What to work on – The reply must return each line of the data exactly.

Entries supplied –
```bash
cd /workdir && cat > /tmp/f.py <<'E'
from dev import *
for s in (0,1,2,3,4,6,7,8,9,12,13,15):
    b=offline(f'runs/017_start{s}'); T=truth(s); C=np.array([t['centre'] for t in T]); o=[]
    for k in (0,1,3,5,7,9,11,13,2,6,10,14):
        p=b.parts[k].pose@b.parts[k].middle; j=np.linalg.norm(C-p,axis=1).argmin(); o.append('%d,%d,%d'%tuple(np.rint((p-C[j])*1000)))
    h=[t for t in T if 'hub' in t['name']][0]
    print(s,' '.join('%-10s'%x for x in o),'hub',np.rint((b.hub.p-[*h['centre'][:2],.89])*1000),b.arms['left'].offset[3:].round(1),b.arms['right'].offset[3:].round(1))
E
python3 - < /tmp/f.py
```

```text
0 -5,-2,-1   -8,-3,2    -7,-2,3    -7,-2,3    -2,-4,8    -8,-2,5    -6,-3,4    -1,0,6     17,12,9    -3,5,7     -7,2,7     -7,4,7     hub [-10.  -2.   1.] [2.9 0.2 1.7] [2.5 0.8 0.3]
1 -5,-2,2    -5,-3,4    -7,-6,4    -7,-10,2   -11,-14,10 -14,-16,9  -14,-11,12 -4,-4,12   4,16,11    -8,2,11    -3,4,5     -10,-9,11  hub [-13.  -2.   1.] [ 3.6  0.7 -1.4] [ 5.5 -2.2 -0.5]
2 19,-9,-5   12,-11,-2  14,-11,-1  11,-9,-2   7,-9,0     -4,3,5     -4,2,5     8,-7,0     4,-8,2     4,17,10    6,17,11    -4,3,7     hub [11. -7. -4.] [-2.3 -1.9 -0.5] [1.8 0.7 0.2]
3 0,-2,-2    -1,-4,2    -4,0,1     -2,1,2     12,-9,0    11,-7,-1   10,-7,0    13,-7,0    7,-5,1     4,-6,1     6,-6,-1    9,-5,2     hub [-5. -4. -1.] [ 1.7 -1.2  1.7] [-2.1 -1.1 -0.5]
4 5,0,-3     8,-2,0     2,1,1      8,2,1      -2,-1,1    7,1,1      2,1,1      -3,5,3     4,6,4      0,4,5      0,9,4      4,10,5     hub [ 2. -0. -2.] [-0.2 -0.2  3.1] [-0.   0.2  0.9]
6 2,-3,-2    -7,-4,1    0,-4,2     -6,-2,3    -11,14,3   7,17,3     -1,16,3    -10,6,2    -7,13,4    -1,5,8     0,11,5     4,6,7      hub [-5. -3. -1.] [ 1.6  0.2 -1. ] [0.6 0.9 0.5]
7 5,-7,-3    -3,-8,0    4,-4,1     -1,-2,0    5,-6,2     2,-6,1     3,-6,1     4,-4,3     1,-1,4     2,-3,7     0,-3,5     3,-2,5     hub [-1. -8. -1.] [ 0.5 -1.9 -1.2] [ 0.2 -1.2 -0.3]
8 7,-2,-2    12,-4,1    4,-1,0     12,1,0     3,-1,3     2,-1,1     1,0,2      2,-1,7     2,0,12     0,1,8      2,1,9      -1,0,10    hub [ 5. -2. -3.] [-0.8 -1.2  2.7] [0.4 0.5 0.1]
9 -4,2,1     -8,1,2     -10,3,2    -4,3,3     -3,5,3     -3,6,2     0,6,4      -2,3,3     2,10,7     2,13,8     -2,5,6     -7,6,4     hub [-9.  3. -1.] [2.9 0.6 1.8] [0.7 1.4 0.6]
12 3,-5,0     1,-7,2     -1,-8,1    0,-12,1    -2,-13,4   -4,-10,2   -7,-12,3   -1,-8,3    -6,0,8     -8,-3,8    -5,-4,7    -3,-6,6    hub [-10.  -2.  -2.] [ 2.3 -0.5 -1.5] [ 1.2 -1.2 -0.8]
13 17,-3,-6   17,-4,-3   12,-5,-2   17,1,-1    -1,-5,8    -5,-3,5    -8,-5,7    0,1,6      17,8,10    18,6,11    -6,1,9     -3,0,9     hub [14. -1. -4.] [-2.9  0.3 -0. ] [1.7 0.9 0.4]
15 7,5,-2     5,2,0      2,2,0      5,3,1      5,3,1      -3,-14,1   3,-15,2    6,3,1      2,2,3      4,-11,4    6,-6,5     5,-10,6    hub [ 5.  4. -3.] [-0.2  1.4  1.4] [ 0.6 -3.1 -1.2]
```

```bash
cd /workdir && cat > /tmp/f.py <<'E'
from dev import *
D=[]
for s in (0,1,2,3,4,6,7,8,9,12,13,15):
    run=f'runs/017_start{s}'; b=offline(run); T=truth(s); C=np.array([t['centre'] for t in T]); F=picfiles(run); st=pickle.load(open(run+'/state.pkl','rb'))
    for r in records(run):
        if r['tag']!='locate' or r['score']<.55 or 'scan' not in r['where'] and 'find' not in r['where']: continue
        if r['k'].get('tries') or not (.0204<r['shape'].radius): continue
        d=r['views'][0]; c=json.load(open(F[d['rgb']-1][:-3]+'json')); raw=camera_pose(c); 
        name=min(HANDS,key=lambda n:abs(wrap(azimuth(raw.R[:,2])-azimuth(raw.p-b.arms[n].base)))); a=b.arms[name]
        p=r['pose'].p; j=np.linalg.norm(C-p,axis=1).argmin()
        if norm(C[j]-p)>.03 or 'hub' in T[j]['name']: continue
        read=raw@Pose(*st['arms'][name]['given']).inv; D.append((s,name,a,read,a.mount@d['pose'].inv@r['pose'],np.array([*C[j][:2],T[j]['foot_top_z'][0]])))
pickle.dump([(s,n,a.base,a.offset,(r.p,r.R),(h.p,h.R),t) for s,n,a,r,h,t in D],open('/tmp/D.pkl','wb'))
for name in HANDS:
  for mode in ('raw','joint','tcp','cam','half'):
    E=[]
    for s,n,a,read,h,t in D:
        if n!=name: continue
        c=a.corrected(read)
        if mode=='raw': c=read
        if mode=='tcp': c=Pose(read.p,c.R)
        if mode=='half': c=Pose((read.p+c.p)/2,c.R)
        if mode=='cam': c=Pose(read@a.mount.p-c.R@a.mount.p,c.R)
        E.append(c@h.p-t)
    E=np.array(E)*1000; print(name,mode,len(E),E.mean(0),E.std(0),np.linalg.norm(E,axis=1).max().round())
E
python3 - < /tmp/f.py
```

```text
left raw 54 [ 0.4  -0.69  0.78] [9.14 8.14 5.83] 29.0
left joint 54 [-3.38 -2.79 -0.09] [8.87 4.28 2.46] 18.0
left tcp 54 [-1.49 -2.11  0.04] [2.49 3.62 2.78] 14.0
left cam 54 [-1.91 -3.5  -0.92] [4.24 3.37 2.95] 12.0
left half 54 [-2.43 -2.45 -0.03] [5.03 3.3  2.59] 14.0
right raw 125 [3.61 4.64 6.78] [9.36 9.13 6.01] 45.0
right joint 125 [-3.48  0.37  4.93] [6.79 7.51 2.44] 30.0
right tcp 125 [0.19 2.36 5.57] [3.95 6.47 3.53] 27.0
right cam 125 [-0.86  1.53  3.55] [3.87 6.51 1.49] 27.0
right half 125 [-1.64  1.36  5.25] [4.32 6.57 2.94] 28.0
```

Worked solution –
```bash
cd /workdir && cat > /tmp/f.py <<'E'
from dev import *
for s in (0,1,2,3,4,6,7,8,9,12,13,15):
    b=offline(f'runs/017_start{s}'); T=truth(s); C=np.array([t['centre'] for t in T]); o=[]
    for k in (0,1,3,5,7,9,11,13,2,6,10,14):
        p=b.parts[k].pose@b.parts[k].middle; j=np.linalg.norm(C-p,axis=1).argmin(); o.append('%d,%d,%d'%tuple(np.rint((p-C[j])*1000)))
    h=[t for t in T if 'hub' in t['name']][0]
    print(s,' '.join('%-10s'%x for x in o),'hub',np.rint((b.hub.p-[*h['centre'][:2],.89])*1000),b.arms['left'].offset[3:].round(1),b.arms['right'].offset[3:].round(1))
E
python3 - < /tmp/f.py
```

```text
0 -5,-2,-1   -8,-3,2    -7,-2,3    -7,-2,3    -2,-4,8    -8,-2,5    -6,-3,4    -1,0,6     17,12,9    -3,5,7     -7,2,7     -7,4,7     hub [-10.  -2.   1.] [2.9 0.2 1.7] [2.5 0.8 0.3]
1 -5,-2,2    -5,-3,4    -7,-6,4    -7,-10,2   -11,-14,10 -14,-16,9  -14,-11,12 -4,-4,12   4,16,11    -8,2,11    -3,4,5     -10,-9,11  hub [-13.  -2.   1.] [ 3.6  0.7 -1.4] [ 5.5 -2.2 -0.5]
2 19,-9,-5   12,-11,-2  14,-11,-1  11,-9,-2   7,-9,0     -4,3,5     -4,2,5     8,-7,0     4,-8,2     4,17,10    6,17,11    -4,3,7     hub [11. -7. -4.] [-2.3 -1.9 -0.5] [1.8 0.7 0.2]
3 0,-2,-2    -1,-4,2    -4,0,1     -2,1,2     12,-9,0    11,-7,-1   10,-7,0    13,-7,0    7,-5,1     4,-6,1     6,-6,-1    9,-5,2     hub [-5. -4. -1.] [ 1.7 -1.2  1.7] [-2.1 -1.1 -0.5]
4 5,0,-3     8,-2,0     2,1,1      8,2,1      -2,-1,1    7,1,1      2,1,1      -3,5,3     4,6,4      0,4,5      0,9,4      4,10,5     hub [ 2. -0. -2.] [-0.2 -0.2  3.1] [-0.   0.2  0.9]
6 2,-3,-2    -7,-4,1    0,-4,2     -6,-2,3    -11,14,3   7,17,3     -1,16,3    -10,6,2    -7,13,4    -1,5,8     0,11,5     4,6,7      hub [-5. -3. -1.] [ 1.6  0.2 -1. ] [0.6 0.9 0.5]
7 5,-7,-3    -3,-8,0    4,-4,1     -1,-2,0    5,-6,2     2,-6,1     3,-6,1     4,-4,3     1,-1,4     2,-3,7     0,-3,5     3,-2,5     hub [-1. -8. -1.] [ 0.5 -1.9 -1.2] [ 0.2 -1.2 -0.3]
8 7,-2,-2    12,-4,1    4,-1,0     12,1,0     3,-1,3     2,-1,1     1,0,2      2,-1,7     2,0,12     0,1,8      2,1,9      -1,0,10    hub [ 5. -2. -3.] [-0.8 -1.2  2.7] [0.4 0.5 0.1]
9 -4,2,1     -8,1,2     -10,3,2    -4,3,3     -3,5,3     -3,6,2     0,6,4      -2,3,3     2,10,7     2,13,8     -2,5,6     -7,6,4     hub [-9.  3. -1.] [2.9 0.6 1.8] [0.7 1.4 0.6]
12 3,-5,0     1,-7,2     -1,-8,1    0,-12,1    -2,-13,4   -4,-10,2   -7,-12,3   -1,-8,3    -6,0,8     -8,-3,8    -5,-4,7    -3,-6,6    hub [-10.  -2.  -2.] [ 2.3 -0.5 -1.5] [ 1.2 -1.2 -0.8]
13 17,-3,-6   17,-4,-3   12,-5,-2   17,1,-1    -1,-5,8    -5,-3,5    -8,-5,7    0,1,6      17,8,10    18,6,11    -6,1,9     -3,0,9     hub [14. -1. -4.] [-2.9  0.3 -0. ] [1.7 0.9 0.4]
15 7,5,-2     5,2,0      2,2,0      5,3,1      5,3,1      -3,-14,1   3,-15,2    6,3,1      2,2,3      4,-11,4    6,-6,5     5,-10,6    hub [ 5.  4. -3.] [-0.2  1.4  1.4] [ 0.6 -3.1 -1.2]
```

```bash
cd /workdir && cat > /tmp/f.py <<'E'
from dev import *
D=[]
for s in (0,1,2,3,4,6,7,8,9,12,13,15):
    run=f'runs/017_start{s}'; b=offline(run); T=truth(s); C=np.array([t['centre'] for t in T]); F=picfiles(run); st=pickle.load(open(run+'/state.pkl','rb'))
    for r in records(run):
        if r['tag']!='locate' or r['score']<.55 or 'scan' not in r['where'] and 'find' not in r['where']: continue
        if r['k'].get('tries') or not (.0204<r['shape'].radius): continue
        d=r['views'][0]; c=json.load(open(F[d['rgb']-1][:-3]+'json')); raw=camera_pose(c); 
        name=min(HANDS,key=lambda n:abs(wrap(azimuth(raw.R[:,2])-azimuth(raw.p-b.arms[n].base)))); a=b.arms[name]
        p=r['pose'].p; j=np.linalg.norm(C-p,axis=1).argmin()
        if norm(C[j]-p)>.03 or 'hub' in T[j]['name']: continue
        read=raw@Pose(*st['arms'][name]['given']).inv; D.append((s,name,a,read,a.mount@d['pose'].inv@r['pose'],np.array([*C[j][:2],T[j]['foot_top_z'][0]])))
pickle.dump([(s,n,a.base,a.offset,(r.p,r.R),(h.p,h.R),t) for s,n,a,r,h,t in D],open('/tmp/D.pkl','wb'))
for name in HANDS:
  for mode in ('raw','joint','tcp','cam','half'):
    E=[]
    for s,n,a,read,h,t in D:
        if n!=name: continue
        c=a.corrected(read)
        if mode=='raw': c=read
        if mode=='tcp': c=Pose(read.p,c.R)
        if mode=='half': c=Pose((read.p+c.p)/2,c.R)
        if mode=='cam': c=Pose(read@a.mount.p-c.R@a.mount.p,c.R)
        E.append(c@h.p-t)
    E=np.array(E)*1000; print(name,mode,len(E),E.mean(0),E.std(0),np.linalg.norm(E,axis=1).max().round())
E
python3 - < /tmp/f.py
```

```text
left raw 54 [ 0.4  -0.69  0.78] [9.14 8.14 5.83] 29.0
left joint 54 [-3.38 -2.79 -0.09] [8.87 4.28 2.46] 18.0
left tcp 54 [-1.49 -2.11  0.04] [2.49 3.62 2.78] 14.0
left cam 54 [-1.91 -3.5  -0.92] [4.24 3.37 2.95] 12.0
left half 54 [-2.43 -2.45 -0.03] [5.03 3.3  2.59] 14.0
right raw 125 [3.61 4.64 6.78] [9.36 9.13 6.01] 45.0
right joint 125 [-3.48  0.37  4.93] [6.79 7.51 2.44] 30.0
right tcp 125 [0.19 2.36 5.57] [3.95 6.47 3.53] 27.0
right cam 125 [-0.86  1.53  3.55] [3.87 6.51 1.49] 27.0
right half 125 [-1.64  1.36  5.25] [4.32 6.57 2.94] 28.0
```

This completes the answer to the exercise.